You definitely overplayed your hand with the delayed reveal. You left enough hints (breakfast, a pony who’s Celestia’s magical equal, etc.) to make it obvious, so eliding over the details makes the prose feel more lazy than mysterious. Good attempt, but it didn’t work at your current level of vagueness. Either more or less could, but not this specific degree.
#5 ·
· · >>PaulAsaran
This is cute but super-obvious, and the lack of interaction outside Celestia's head makes the novelty linger past the point where it's interesting.

There are many different potential fixes to this story. You're close to something adorable and humorous, but not quite there.
#6 ·
· · >>PaulAsaran
The concept of this was somewhat obvious, but I appreciated, and was surprised by, the use of a different device/prop in its execution; I genuinely thought it was another of those fics concerning a game of chess. I tip my hat.

I don't mind that the focus is almost entirely on Celestia's thoughts so much as Celestia herself never giving the impression she's responding to anything in particular. It would be helpful for her thoughts to be anchored to the actions of Luna ; like, actually have Celestia detailing what her foe is doing as part of her inner monologue.

There's a good line in tension, even if it is almost bleached by the suggestive undercurrent of humour in the narrative, and I quite liked the character of Celestia here.
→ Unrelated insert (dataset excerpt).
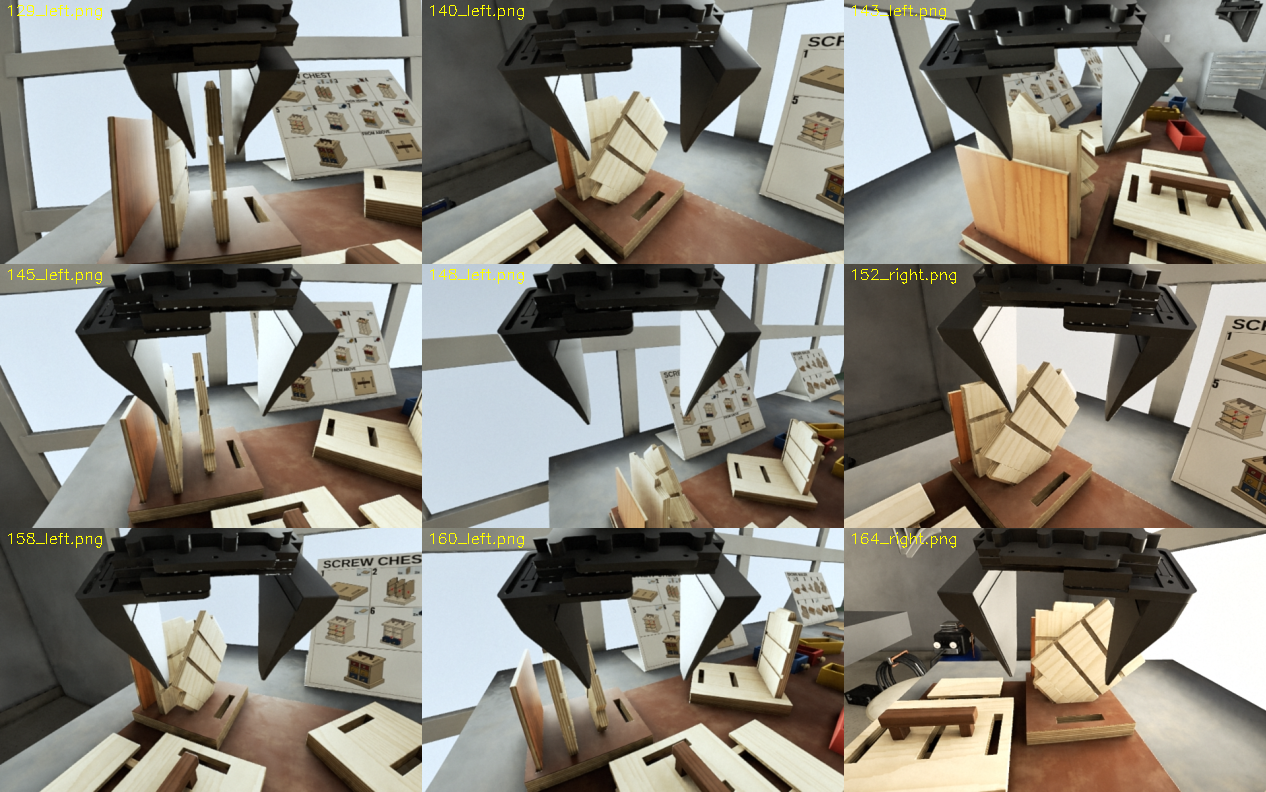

Pretty cute, and not too shabby. Thanks for sharing.
#7 ·
· · >>PaulAsaran
This made me think:

Of my all dialogue chicken story from the last original minific contest, actually. 'Cause it's, y'know, the complete opposite.

But "no dialogue" stories are every bit as hard to pull off, I find. Maybe a compromise: give us Celestia's thoughts as well as the actual words she speaks out loud?

Mike
#8 ·
· · >>PaulAsaran
A Most Dastardly Foe - B - First sin, 1,000 instead of spelling it out. Building the stress in the story went only part-way, because there was no give and take, just give. That gave the story no compelling thread to follow, or progression, much like watching a tennis match with only one side serving and the other not doing anything.
#9 · 2
· · >>The_Letter_J >>Oroboro
>>Not_Worthy2 >>CoffeeMinion >>TitaniumDragon
>>FanOfMostEverything >>Trick_Question
>>Ceffyl_Dwr >>Baal Bunny >>georg
Wow, next to last place. Can't say I'm surprised, though; I've never tried a story like this one before, and more or less threw it out there to give my brain room to think up something better. But it's not a bad experience by any means, as I now have some solid criticism to look at should I ever decide to try something like this again.

I like to think of myself as a multi-genre author. Sometimes, that step into the unexplored path ends up being a slip, trip and bone-breaking fall. I'll just pick myself up, brush off the dust, set the leg and try again.

I'm not out of it yet, though! I've got one more story out there, and its fate has yet to be determined.
#10 · 3
· · >>PaulAsaran >>Monokeras
>>PaulAsaran
You (probably) didn't actually get next-to-last place. The actual results don't come out until after finals are over. Right now, they're just in the order they were randomly assigned for the gallery.
#11 ·
·
>>The_Letter_J
Ah, I see.
#12 ·
·
>>The_Letter_J
No next-to-last will be mine (at most).